Sportliche Erkenntnisse für den Alltag

Josh Brewer aus den USA (l.) und Christophe Salegui aus Frankreich in Aktion beim Rollstuhl Rugby in Rio (Foto: Reuters/P. Olivares)
Rollstuhl-Rugby: Die Maschinen werden immer perfekterBild: Reuters/P. Olivares

Medien finden Gefallen an diesen Fragen, doch wirkliche Belege dafür gibt es nicht. Der Ausnahmekönner Rehm ist nicht repräsentativ für die Paralympioniken. "Es ist verkürzt, den Sport auf das Material zu reduzieren", sagt Thomas Abel, Behindertensportexperte an der Sporthochschule Köln. "Am Ende läuft und springt immer ein Mensch." Und für die Prothesenhersteller ist der Leistungssport ein kleiner Markt: auf 150 Prothesen im Sport kommen 150.000 für den Alltag.

Der Forschung geht es vor allem darum, Erkenntnisse in den Alltag zu überführen. Thomas Abel ist auf diesem Feld seit Jahren mit seinen Studierenden aktiv. Früher wogen Rollstühle für Basketball fast 25 Kilogramm. Dann wurden Holz und Stahl durch Titan und Grafit ersetzt, Mikrochips verbesserten die Balance und Stabilität. Einige Teams nutzten eine Software, mit der auch in der Formel 1 gearbeitet wird. So wurden auch die Alltagsrollstühle leichter und wendiger.

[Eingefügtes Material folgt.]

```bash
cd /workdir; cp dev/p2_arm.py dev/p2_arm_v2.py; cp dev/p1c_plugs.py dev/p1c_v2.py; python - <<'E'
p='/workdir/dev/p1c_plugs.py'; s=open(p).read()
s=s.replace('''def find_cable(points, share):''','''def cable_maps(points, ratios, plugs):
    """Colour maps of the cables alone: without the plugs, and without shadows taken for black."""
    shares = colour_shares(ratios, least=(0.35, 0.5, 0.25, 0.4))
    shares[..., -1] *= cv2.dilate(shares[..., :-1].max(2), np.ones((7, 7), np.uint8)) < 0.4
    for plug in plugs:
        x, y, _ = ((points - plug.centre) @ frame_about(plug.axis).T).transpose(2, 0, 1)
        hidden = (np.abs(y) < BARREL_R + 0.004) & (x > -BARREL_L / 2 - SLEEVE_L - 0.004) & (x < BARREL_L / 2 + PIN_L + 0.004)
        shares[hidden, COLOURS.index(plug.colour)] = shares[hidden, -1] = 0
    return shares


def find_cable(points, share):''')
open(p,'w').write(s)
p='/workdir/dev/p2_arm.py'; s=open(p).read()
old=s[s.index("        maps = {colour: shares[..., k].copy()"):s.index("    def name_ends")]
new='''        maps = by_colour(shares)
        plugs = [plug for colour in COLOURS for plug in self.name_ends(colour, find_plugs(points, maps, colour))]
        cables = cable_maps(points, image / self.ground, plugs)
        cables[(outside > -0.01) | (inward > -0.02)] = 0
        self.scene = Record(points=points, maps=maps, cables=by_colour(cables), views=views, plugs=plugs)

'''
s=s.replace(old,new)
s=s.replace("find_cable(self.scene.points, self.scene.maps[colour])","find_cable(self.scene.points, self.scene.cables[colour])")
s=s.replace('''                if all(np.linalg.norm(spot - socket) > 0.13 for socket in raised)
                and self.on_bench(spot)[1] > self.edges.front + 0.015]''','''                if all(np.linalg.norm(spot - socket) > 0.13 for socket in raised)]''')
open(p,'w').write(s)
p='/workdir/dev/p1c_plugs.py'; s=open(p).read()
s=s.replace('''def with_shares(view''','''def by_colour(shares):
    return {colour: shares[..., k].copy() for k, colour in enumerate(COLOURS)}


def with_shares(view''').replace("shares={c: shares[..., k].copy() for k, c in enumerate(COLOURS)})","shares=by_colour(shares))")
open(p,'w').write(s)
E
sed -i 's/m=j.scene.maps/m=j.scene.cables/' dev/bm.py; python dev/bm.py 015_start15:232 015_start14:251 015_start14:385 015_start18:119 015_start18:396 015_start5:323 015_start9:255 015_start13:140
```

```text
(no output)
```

Von einer Milliarde Menschen mit einer Behinderung leben laut der Weltgesundheitsorganisation achtzig Prozent in Entwicklungsländern. Doch bei den Paralympics kommen 46 Prozent aller Teilnehmer aus zehn wohlhabenden Ländern. 33 Nationen sind nur mit einem Sportler vertreten. Die große Mehrheit kann sich keine High-Tech-Prothesen leisten. Denn die kosten manchmal so viel wie ein Auto.